Now, I don't know about you, but those three things sound just downright wonderful to me right about now. Who else-- besides obviously not this father-- is with me on that one?

While large quantities of beer and the perfect taquito may be fleeting desires, I often say I come with a disclaimer-- if I don't come at least once a day, I can be a f***ing c**t. THAT'S how important an orgasm a day is to me-- that if I don't get one when I need one, somehow, it ruins the rest of my day, and can even impede on the general good mood of yours. In other words, it is in everyone's best interest that we have orgasms.

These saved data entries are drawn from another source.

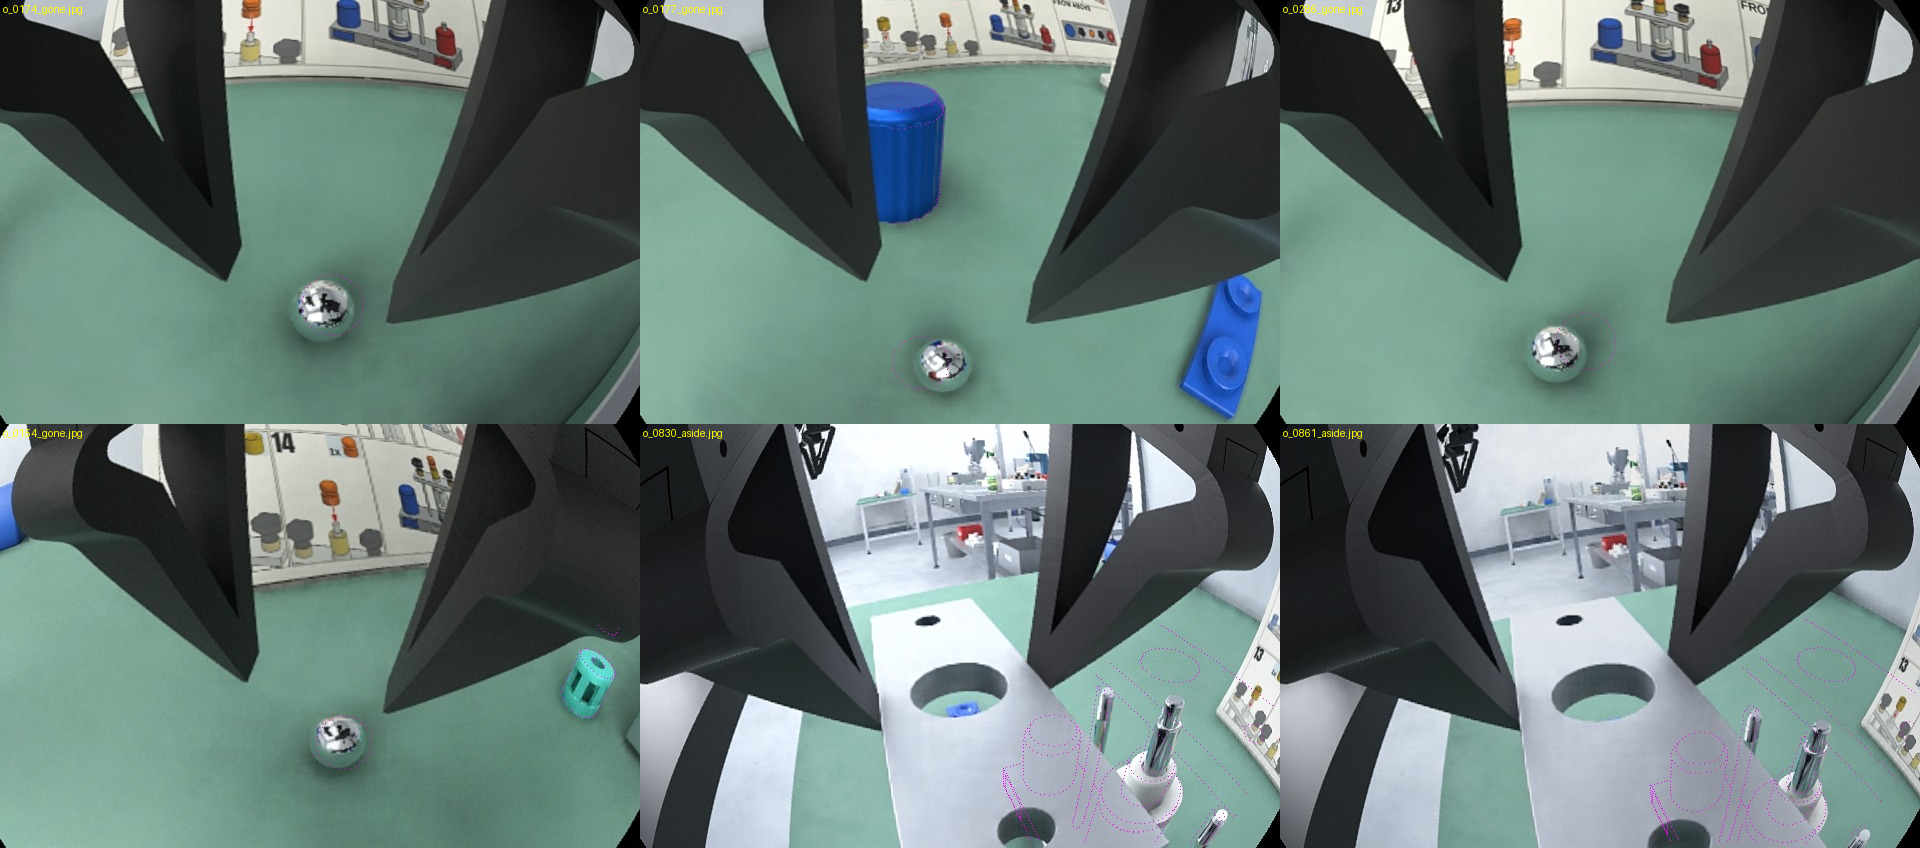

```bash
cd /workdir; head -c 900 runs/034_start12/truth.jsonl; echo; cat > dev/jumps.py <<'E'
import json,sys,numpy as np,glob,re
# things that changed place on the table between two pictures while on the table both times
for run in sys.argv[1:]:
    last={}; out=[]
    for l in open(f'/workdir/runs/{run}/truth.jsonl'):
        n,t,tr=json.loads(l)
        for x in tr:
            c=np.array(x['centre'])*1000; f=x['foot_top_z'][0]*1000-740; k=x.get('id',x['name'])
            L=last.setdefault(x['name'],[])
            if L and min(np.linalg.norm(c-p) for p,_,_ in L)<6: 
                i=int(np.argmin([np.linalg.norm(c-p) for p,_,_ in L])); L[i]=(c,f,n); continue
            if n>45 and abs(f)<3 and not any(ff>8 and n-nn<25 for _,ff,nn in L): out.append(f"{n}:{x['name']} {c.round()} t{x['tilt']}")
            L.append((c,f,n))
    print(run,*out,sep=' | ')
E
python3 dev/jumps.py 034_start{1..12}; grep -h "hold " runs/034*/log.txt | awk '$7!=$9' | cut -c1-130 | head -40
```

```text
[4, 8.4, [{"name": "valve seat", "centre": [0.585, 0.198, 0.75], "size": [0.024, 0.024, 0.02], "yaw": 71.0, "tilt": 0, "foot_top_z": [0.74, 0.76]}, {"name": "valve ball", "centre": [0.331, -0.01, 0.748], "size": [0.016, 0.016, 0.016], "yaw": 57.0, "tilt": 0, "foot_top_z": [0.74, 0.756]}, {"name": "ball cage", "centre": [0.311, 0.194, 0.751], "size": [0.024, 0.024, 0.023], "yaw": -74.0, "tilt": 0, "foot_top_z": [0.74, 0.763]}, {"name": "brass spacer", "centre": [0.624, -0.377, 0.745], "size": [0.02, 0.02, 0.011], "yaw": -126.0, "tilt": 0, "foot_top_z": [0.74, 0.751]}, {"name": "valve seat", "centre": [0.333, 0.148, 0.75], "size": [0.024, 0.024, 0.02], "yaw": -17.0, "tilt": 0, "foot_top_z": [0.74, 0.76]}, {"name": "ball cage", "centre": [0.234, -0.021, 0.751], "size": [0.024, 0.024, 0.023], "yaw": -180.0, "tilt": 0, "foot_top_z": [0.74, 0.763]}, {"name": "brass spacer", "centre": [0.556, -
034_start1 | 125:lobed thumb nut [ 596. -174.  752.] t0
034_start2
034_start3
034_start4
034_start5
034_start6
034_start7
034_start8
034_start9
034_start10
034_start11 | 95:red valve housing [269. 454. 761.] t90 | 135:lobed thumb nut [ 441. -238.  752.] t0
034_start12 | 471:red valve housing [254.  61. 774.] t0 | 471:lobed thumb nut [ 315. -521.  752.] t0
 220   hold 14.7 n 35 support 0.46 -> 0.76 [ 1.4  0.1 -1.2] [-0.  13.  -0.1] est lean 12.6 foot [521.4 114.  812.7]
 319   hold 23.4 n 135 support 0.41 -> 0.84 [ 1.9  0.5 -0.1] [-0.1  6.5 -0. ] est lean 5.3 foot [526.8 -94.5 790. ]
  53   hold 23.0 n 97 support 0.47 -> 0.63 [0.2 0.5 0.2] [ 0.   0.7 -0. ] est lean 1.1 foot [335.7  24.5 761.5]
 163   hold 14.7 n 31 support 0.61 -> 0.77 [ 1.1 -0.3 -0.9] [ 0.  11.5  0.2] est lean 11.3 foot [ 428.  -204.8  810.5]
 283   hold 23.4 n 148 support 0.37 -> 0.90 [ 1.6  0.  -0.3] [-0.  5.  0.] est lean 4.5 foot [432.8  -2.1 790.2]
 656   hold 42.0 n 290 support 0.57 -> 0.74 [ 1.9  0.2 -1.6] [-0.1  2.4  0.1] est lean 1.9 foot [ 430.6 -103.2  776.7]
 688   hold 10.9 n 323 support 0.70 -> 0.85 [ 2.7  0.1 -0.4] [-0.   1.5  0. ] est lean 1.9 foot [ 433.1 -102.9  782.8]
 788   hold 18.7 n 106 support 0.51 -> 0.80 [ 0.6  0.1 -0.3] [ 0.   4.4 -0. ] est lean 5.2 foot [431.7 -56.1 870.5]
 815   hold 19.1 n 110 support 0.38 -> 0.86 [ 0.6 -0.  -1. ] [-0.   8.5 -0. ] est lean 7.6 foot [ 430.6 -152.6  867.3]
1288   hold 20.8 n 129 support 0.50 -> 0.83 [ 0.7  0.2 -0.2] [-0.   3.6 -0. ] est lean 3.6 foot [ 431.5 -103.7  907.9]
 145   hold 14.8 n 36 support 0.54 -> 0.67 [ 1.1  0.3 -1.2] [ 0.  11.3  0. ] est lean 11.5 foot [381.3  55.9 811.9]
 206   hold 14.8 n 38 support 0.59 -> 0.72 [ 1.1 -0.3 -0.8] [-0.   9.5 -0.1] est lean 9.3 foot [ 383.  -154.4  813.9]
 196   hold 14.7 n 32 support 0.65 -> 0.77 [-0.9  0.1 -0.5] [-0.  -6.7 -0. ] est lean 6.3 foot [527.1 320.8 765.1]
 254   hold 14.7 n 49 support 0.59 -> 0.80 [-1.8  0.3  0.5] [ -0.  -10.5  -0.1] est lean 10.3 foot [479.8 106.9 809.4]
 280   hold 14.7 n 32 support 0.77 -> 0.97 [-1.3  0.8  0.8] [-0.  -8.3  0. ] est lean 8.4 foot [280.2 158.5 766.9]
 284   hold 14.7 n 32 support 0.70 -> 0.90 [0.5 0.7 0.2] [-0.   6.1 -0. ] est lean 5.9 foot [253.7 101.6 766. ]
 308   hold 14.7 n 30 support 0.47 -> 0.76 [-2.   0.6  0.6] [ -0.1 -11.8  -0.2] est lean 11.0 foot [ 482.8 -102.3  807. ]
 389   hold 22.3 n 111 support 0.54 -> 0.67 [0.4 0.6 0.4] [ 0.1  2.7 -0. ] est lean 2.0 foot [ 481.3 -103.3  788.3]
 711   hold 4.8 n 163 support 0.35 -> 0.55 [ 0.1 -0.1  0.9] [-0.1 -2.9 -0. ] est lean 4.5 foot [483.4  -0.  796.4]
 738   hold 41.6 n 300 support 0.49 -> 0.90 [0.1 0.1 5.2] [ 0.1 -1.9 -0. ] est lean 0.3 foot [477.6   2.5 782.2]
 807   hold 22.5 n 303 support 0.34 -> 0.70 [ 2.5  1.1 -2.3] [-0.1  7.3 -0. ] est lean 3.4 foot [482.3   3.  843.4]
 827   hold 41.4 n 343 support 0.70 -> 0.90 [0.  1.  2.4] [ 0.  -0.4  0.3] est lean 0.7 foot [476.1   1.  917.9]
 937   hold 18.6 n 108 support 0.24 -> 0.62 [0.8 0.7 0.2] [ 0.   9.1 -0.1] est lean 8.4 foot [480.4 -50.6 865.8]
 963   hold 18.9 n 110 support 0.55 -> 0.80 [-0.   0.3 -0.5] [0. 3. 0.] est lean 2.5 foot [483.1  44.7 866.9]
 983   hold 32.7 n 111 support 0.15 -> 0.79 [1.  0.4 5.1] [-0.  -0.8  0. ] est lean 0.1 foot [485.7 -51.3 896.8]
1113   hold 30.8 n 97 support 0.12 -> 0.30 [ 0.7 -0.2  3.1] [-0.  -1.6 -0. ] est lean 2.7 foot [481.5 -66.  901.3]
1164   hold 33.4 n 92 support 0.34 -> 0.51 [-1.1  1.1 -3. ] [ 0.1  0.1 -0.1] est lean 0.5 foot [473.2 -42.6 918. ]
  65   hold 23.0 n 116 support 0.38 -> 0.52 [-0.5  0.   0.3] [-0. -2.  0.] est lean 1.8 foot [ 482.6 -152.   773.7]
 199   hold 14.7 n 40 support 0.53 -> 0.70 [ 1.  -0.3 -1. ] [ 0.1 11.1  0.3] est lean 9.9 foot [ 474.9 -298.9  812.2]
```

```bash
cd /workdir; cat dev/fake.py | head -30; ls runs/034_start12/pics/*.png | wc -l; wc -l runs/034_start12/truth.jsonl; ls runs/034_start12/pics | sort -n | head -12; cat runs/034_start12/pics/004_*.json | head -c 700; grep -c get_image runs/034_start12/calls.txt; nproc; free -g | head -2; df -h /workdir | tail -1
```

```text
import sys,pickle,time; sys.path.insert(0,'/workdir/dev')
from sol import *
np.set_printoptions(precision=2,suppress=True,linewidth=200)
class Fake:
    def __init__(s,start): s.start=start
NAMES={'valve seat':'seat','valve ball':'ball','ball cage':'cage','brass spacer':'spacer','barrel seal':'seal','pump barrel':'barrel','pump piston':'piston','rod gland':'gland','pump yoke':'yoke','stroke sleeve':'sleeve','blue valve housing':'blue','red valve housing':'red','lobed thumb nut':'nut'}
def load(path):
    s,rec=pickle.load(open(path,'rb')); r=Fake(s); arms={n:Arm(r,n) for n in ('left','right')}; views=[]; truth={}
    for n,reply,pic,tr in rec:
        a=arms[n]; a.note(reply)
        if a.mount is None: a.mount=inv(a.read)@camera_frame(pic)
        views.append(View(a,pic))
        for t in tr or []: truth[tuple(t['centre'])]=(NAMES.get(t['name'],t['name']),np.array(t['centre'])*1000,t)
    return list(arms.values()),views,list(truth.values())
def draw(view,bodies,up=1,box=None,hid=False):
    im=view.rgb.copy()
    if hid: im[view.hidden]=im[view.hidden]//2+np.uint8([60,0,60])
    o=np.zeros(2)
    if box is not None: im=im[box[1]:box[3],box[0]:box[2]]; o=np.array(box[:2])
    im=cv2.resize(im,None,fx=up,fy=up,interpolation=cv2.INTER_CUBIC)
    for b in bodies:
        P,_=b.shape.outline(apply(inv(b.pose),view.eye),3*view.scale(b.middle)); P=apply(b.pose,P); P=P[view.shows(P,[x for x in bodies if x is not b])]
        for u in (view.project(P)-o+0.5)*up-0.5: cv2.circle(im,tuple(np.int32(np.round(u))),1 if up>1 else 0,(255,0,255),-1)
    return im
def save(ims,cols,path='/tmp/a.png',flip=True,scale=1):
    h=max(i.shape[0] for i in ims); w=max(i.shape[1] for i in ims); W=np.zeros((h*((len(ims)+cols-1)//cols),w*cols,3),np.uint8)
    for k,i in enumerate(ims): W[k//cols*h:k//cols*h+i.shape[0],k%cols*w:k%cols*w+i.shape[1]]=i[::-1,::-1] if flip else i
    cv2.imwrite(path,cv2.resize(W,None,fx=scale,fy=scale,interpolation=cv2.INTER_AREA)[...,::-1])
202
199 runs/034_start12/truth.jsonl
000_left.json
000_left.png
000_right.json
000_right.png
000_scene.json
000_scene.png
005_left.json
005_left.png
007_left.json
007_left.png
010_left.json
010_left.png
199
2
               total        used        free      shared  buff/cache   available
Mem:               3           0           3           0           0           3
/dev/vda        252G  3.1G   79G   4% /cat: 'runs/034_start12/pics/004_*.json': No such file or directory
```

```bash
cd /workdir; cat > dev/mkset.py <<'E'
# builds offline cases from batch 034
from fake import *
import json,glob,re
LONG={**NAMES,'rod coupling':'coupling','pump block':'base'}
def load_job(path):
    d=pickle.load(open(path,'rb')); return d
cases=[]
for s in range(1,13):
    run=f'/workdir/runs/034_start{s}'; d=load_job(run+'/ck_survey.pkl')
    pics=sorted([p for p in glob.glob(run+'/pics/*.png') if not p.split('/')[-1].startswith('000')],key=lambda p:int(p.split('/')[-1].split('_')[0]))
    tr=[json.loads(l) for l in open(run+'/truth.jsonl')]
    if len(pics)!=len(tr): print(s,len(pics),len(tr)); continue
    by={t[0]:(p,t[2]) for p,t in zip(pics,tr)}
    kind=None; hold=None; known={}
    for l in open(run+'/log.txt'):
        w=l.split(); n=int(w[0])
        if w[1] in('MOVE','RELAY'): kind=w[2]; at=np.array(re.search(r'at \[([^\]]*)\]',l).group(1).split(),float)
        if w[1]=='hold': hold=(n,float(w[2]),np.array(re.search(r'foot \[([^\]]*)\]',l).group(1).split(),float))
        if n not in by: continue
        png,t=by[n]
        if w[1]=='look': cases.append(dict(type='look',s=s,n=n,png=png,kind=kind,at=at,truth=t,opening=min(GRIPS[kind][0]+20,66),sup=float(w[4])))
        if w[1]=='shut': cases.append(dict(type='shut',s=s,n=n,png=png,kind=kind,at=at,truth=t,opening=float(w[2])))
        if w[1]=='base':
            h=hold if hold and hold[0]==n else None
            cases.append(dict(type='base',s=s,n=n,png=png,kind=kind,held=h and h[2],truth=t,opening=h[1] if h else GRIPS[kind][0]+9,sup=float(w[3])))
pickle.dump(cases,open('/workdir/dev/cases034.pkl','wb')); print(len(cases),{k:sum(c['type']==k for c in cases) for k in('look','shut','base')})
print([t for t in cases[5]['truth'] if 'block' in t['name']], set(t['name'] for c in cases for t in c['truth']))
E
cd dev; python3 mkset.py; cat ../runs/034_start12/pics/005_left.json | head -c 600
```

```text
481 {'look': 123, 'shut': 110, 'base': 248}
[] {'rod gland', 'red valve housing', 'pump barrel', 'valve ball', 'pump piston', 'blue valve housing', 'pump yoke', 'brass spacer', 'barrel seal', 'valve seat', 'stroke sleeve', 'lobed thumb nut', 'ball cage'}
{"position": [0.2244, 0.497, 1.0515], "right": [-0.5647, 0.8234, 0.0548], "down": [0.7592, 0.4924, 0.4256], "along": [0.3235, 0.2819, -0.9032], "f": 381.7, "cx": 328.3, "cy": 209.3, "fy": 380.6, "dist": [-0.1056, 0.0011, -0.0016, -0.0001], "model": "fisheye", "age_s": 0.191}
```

What drives us? Orgasm. What is the Number One most constantly pressing need in my life? To orgasm. It is not the need for food, water, shelter, love, money, or success that we all seek with a single-minded drive like a wolf pack on the scent of a wounded moose calf-- it's the need to orgasm that defines us as being alive. Bear with me here, I know that that was a potentially loaded statement. But let's think about it, for a moment-- how does the human race continue our existence? Procreation. And what occurs during procreation? A man has an orgasm. Ergo, orgasms = life. Our drive to carry on the human race and to make babies is what, really? The continuous quest for an orgasm. This father, who was sooooo outraged that a young woman bluntly describe her Holy Trifecta of Awesomeness, unless he is some odd asexual freak of nature who somehow managed to find it in himself to have sex once and thereby create his son with whom he was touring UWF with, is most probably also a devotee of the House of Orgasm. Unlike the House of Valentino or Dior, that's a house that never goes out of style.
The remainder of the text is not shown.